In fact, while reading the book in an unhurried evening, I learned much that I didn’t know but should have known about the United Nations itself. I also found it a valuable refresher and reference on many of the problems that have engaged the U.N. over the years, and still do. Among Middle East-related problems it describes are Cyprus, Bosnia and the Israeli invasion of Lebanon. Curiously, however, the book omits the Kashmir problem, which already has displaced the Israeli-Palestinian dispute as the most likely flashpoint for an international nuclear exchange.

It deals bluntly and objectively, however, with the half-century of Israeli-Arab conflict, issue by issue and war by war.
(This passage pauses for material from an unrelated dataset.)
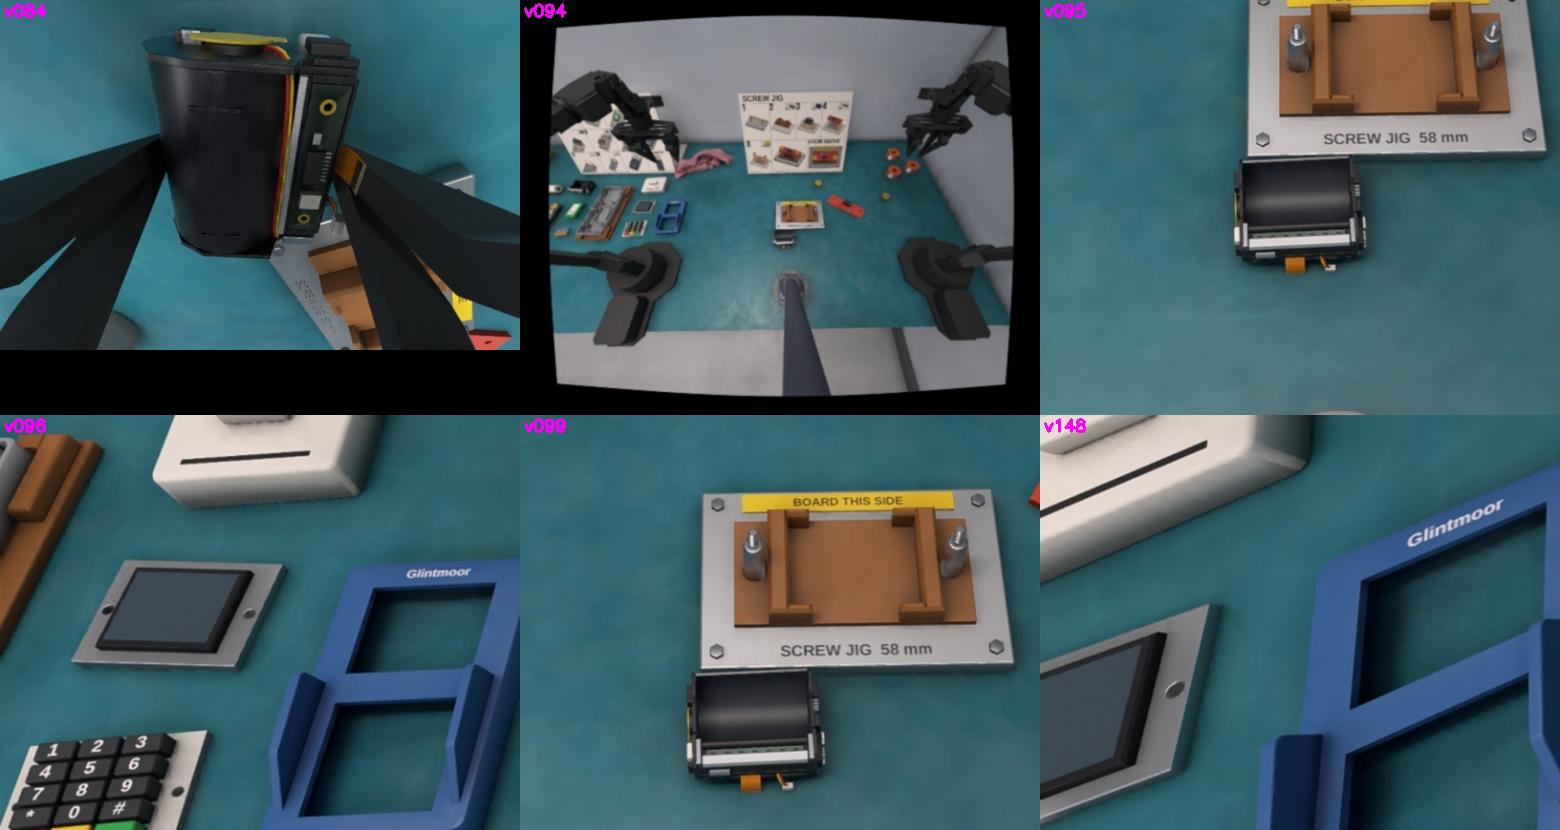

Like the earlier Ron David book in this series, Ian Williams tells the story as simply and forthrightly as he deals with it in his journalistic columns. He notes that the 70 American vetoes in the U.N. Security Council are second only to the 116 vetoes of the former U.S.S.R. and its Russian successor (Britain has 30, France 18, China 3) because of U.S. determination to protect Israel from U.N. censure for its violations of the U.N. Charter, which prohibits the acquisition of territory by war.

Discussing the events of 1947-1948, only three years after the creation of the United Nations in San Francisco at the height of World War II, Williams describes how the 1947 U.N. partition plan “left huge Arab populations in the Jewish state,” how neither side accepted the General Assembly decision that the U.N. Trusteeship Council would administer Jerusalem, how U.N. mediator Count Folke Bernadotte of Sweden “was assassinated by [Yitzhak] Shamir’s party in Jerusalem,” and how, as a condition of its membership in the U.N., Israel pledged to accept all previous U.N. resolutions including resolution 194, which mandated that the Palestinian refugees “should be allowed to return or, if they wanted, to be compensated.”

Williams notes that “peacekeeping in the modern sense was invented…when Britain, France and Israel attacked Egypt in 1956. For once, the U.S. and U.S.S.R. agreed with each other. All three aggressors had to get out. It was one of the last times that they agreed and certainly the last time that the U.S. took a strong stand against an Israeli attack.” He also notes that “[U.S. President Dwight D.] Eisenhower had threatened to cut U.S. financial support from Britain and France so they reluctantly decided not to object to the U.N. Emergency Force as it was called,” and the members of that force adopted blue helmets and berets to distinguish themselves from the British, French and Israeli invaders whose uniforms resembled some of theirs.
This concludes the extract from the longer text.